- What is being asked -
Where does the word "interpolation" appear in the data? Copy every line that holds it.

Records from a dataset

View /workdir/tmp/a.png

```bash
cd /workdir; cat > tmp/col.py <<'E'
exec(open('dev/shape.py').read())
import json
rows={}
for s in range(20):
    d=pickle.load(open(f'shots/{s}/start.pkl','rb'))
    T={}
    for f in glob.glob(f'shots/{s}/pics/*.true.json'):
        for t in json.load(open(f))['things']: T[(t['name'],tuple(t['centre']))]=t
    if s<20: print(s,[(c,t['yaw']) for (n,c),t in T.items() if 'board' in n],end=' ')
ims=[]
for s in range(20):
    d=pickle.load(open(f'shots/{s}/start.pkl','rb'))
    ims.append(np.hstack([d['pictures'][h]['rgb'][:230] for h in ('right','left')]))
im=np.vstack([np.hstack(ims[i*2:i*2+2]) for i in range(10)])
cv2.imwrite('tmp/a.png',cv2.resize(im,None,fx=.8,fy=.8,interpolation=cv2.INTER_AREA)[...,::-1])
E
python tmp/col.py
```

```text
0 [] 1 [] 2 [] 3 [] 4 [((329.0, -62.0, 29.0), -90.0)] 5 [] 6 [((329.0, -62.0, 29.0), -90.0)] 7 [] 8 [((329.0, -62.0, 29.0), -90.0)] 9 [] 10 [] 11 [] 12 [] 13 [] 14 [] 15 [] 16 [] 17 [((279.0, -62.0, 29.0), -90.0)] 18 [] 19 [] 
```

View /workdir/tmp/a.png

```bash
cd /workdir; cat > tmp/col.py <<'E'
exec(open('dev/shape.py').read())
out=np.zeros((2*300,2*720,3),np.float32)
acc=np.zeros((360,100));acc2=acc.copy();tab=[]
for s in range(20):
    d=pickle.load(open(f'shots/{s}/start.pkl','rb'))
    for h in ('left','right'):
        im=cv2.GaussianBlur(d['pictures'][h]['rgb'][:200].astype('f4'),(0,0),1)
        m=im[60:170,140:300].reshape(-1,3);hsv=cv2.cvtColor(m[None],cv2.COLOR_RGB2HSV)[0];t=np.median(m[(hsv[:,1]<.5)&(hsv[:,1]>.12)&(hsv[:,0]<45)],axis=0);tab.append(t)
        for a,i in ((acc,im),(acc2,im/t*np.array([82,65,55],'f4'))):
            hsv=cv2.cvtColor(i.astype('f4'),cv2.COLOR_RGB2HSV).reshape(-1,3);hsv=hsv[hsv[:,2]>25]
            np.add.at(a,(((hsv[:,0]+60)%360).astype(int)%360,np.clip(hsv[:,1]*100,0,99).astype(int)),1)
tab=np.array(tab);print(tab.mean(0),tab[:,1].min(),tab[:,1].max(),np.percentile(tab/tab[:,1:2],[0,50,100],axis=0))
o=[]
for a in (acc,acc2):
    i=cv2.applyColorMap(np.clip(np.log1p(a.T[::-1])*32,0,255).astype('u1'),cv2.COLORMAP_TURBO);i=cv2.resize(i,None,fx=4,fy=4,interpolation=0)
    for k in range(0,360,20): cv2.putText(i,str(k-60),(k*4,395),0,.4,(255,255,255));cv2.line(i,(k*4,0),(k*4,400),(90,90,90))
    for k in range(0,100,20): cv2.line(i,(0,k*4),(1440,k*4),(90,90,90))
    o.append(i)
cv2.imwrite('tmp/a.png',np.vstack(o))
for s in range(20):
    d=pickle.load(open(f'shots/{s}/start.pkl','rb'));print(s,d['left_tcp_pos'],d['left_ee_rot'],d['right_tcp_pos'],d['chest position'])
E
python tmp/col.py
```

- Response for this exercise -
cv2.imwrite('tmp/a.png',cv2.resize(im,None,fx=.8,fy=.8,interpolation=cv2.INTER_AREA)[...,::-1])
    i=cv2.applyColorMap(np.clip(np.log1p(a.T[::-1])*32,0,255).astype('u1'),cv2.COLORMAP_TURBO);i=cv2.resize(i,None,fx=4,fy=4,interpolation=0)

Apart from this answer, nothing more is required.